Empezaría leyendo atentamente el guion para entender la historia. Luego iniciaría el proceso de investigación: fotografías de la época; álbumes fotográficos familiares, que me dan mucha información de la gente y su entorno; revistas de arquitectura; periódicos de ese período… Es mi segunda vez en Madrid y cuando camino por la ciudad, a cada paso encuentro una historia que se está contando. Las calles de Madrid están llenas de historias y, como diseñador, puedo sentirlas y casi verlas.

¿Qué opinión tiene del diseño visual en las películas de Pedro Almodóvar?

 Es un director fantástico, un gran narrador de historias que en cada película te lleva a un viaje distinto por este país y sus ciudades. No teme ser audaz en sus elecciones visuales. Tiene un estilo teatral en su obra que explota sin miedo.

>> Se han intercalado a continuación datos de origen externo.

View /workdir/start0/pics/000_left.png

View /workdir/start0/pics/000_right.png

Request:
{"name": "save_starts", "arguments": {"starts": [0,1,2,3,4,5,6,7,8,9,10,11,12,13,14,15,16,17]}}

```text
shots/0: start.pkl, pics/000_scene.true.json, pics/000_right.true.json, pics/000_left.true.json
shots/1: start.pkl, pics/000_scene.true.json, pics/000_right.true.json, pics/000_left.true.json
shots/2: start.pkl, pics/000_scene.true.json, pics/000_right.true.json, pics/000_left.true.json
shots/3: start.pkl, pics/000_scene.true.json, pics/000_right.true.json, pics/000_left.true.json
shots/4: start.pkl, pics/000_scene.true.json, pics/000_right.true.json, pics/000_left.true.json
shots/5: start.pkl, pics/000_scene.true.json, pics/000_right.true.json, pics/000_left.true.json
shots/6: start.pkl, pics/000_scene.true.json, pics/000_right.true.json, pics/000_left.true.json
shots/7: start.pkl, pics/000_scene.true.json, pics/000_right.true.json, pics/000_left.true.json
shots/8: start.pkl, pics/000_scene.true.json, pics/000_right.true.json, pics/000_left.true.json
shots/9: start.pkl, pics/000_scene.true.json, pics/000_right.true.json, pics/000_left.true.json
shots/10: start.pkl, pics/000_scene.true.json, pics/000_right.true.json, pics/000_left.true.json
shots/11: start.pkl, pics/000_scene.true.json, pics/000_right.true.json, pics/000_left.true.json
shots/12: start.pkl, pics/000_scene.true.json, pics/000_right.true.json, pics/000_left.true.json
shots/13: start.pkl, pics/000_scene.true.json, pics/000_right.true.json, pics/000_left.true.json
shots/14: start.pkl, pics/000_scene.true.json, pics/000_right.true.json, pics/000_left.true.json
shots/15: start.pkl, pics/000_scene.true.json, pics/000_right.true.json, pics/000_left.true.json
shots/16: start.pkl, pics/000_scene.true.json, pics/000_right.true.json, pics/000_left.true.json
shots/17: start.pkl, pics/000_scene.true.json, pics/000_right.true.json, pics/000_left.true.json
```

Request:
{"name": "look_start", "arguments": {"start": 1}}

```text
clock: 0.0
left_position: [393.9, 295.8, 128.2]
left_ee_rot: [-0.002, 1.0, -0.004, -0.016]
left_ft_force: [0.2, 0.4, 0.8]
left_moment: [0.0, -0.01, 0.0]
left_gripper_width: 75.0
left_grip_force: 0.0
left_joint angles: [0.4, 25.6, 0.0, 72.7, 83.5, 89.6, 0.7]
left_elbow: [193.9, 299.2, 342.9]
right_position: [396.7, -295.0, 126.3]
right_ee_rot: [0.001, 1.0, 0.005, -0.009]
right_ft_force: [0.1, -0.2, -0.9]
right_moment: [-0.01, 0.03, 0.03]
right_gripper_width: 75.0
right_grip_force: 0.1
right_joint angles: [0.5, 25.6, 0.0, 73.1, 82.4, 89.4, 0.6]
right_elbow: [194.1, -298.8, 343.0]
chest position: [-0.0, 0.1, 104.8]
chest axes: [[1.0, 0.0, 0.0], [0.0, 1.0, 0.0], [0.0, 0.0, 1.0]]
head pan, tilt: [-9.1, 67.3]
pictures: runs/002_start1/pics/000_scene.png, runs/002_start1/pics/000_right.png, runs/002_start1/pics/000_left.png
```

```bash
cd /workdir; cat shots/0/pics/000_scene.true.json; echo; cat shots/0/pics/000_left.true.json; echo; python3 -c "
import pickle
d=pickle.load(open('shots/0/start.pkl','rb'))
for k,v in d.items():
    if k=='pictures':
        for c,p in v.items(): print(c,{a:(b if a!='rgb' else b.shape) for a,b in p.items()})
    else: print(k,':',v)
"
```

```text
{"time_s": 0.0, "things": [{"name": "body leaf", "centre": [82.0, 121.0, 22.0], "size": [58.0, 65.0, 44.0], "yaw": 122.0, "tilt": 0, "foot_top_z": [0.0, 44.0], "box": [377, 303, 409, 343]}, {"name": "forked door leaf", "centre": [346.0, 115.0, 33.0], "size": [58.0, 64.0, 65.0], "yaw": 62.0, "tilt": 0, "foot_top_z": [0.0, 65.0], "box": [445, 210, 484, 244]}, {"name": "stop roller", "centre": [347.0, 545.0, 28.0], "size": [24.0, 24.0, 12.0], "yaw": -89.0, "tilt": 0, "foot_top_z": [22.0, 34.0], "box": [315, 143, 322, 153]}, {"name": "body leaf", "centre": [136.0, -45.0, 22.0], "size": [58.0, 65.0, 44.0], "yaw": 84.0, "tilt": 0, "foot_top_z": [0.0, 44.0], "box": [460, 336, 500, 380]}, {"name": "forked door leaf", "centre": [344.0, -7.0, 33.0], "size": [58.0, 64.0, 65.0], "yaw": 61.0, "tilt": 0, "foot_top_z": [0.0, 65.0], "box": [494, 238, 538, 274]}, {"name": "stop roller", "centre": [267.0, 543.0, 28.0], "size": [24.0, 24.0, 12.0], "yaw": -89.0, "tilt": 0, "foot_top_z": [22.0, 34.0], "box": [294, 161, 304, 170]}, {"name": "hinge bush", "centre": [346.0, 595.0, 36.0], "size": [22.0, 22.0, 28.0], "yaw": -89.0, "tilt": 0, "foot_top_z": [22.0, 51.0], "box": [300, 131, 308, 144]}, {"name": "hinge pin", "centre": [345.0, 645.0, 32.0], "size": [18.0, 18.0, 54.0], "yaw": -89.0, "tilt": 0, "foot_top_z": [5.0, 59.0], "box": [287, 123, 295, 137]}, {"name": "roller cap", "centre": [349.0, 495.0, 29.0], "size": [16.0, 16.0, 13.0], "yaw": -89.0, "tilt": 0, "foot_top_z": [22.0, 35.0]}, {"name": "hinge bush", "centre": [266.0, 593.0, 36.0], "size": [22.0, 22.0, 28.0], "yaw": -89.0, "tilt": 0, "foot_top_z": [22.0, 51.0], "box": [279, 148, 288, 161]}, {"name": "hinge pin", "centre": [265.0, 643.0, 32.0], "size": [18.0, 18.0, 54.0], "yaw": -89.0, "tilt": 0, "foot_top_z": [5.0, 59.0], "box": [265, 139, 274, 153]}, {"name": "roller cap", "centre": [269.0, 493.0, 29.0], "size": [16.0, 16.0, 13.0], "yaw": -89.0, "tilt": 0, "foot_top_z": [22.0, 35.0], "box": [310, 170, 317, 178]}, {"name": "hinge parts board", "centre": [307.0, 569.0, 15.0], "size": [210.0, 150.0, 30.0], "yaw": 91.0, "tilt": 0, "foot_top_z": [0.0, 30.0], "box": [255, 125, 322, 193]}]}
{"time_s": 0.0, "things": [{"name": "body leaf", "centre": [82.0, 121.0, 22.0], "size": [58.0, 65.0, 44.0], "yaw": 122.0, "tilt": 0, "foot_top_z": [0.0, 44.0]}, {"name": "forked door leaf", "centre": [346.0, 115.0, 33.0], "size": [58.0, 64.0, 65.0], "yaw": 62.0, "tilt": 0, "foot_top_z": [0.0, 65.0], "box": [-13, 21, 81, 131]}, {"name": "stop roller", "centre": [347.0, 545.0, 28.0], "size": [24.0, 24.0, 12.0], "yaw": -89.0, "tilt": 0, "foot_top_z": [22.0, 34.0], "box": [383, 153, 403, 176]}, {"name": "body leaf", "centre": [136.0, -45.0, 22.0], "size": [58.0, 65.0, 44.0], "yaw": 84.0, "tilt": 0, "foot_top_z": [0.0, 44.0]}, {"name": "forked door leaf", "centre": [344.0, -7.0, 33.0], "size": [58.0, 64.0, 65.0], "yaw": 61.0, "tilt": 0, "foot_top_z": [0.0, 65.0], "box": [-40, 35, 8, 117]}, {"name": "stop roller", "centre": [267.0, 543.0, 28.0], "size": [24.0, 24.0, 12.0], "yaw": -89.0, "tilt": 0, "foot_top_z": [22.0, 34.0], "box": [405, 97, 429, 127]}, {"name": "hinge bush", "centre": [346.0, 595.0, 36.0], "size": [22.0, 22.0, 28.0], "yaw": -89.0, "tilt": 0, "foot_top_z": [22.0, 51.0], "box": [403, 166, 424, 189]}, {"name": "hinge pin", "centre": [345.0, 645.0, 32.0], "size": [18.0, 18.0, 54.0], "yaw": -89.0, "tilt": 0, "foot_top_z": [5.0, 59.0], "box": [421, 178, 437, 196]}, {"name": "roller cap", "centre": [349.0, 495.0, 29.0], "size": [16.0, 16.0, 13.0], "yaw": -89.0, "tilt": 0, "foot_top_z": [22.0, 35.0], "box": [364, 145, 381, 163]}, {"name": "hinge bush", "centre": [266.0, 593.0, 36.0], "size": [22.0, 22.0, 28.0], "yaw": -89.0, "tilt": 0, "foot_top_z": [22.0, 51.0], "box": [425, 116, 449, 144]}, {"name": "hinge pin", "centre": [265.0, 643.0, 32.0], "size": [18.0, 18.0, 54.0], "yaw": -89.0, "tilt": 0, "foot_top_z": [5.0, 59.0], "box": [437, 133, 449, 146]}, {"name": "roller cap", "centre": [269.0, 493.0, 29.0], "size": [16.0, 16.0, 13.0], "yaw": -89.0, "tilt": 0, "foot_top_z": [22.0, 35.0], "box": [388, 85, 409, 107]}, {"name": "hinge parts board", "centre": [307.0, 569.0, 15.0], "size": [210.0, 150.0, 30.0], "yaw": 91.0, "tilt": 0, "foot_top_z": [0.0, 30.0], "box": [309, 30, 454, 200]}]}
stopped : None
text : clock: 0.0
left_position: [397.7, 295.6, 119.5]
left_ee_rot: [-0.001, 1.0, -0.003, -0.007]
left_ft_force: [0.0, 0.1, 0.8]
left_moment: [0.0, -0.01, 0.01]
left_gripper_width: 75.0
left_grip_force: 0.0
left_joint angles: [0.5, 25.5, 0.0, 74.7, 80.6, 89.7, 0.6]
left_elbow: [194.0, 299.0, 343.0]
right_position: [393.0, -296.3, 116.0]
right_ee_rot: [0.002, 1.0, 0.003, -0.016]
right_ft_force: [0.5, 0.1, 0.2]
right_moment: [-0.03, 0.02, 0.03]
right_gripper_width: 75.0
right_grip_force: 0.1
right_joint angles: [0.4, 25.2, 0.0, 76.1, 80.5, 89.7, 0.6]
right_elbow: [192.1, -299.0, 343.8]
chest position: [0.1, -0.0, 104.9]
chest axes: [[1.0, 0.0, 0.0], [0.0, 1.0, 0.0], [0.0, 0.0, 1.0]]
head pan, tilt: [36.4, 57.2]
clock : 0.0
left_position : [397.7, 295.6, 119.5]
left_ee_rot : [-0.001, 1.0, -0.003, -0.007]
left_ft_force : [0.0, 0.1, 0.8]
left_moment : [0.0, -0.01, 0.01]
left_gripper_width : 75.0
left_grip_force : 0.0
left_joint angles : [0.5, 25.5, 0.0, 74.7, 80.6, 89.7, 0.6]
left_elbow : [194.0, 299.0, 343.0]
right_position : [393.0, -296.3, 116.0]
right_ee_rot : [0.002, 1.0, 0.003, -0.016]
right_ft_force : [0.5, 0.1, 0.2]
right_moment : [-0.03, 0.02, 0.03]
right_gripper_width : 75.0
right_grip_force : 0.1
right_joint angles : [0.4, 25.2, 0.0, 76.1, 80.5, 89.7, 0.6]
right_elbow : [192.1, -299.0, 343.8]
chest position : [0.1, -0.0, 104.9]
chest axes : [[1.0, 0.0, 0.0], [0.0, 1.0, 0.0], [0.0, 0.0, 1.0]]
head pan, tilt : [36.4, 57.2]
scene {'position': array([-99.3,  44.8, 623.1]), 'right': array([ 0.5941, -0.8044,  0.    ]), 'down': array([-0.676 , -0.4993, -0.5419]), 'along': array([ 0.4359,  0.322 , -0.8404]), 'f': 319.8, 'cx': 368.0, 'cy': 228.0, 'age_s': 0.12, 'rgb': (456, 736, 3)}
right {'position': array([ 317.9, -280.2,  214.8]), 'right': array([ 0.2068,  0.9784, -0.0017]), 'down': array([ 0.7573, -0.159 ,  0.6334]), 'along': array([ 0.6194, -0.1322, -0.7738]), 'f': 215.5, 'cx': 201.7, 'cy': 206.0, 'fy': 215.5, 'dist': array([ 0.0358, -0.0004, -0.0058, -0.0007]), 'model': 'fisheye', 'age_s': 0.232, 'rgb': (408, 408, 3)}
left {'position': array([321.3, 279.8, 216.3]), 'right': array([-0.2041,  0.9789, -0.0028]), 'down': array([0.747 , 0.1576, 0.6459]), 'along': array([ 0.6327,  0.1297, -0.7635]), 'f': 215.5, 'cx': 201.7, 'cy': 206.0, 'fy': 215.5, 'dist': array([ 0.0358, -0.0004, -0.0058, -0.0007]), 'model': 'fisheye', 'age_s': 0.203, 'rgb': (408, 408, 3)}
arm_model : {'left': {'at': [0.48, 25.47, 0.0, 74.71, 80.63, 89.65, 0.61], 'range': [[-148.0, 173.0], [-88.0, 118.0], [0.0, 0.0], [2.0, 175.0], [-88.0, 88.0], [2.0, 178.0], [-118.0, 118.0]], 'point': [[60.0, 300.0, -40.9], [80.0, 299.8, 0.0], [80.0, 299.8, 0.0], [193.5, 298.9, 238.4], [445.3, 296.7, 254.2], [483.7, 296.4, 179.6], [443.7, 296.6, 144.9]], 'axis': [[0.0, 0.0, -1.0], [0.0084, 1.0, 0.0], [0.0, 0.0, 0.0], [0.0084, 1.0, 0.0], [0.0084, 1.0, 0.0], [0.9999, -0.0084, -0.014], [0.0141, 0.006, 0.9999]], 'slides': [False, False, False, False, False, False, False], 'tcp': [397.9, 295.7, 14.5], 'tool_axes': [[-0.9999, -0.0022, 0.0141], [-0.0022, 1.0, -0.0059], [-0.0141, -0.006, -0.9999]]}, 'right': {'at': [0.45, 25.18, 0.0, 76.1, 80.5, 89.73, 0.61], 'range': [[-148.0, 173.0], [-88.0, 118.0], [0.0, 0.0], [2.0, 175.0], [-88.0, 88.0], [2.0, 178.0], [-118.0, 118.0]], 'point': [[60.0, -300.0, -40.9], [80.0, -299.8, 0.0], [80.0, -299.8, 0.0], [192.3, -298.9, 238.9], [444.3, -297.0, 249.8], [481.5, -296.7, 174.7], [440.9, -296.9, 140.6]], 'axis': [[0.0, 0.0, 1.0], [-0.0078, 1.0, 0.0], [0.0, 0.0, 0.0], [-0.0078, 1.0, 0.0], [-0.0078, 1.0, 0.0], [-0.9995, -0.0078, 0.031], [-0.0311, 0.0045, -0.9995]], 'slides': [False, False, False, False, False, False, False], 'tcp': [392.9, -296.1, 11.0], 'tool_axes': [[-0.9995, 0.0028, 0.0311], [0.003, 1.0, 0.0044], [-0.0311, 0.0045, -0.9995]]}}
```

En mis películas no hay violencia entre personas negras ni pandilleros latinos; es deliberado ofrecer una imagen positiva de esas comunidades

La segregación racial aparece en varias de sus películas, por ejemplo Malcolm X o, más recientemnete, Hidden figures. ¿Ha vivido personalmente el racismo en la industria?

Fui el primer diseñador de producción negro en la historia de Hollywood. El sexismo y el racismo forman parte de Hollywood, como de cualquier negocio complejo, pero la industria está en constante desafío y evolución, ojalá hacia algo mejor. La manera de derribar esas barreras, individualmente, es que la persona sea extremadamente talentosa en su trabajo, porque cuando eres bueno las puertas se abren. Si miras el conjunto de mi obra, he trabajado en algunas películas que tratan cuestiones raciales, pero siempre ofreciendo imágenes positivas de las comunidades negra y latina. No ves violencia entre personas negras, no hay drogadictos, no hay pandilleros… Eso es muy importante para mí y así desafío al racismo, asegurándome de que las películas en las que trabajo presentan a mi comunidad de manera positiva. Es algo deliberado. Es mi contribución a ese problema desde el cine.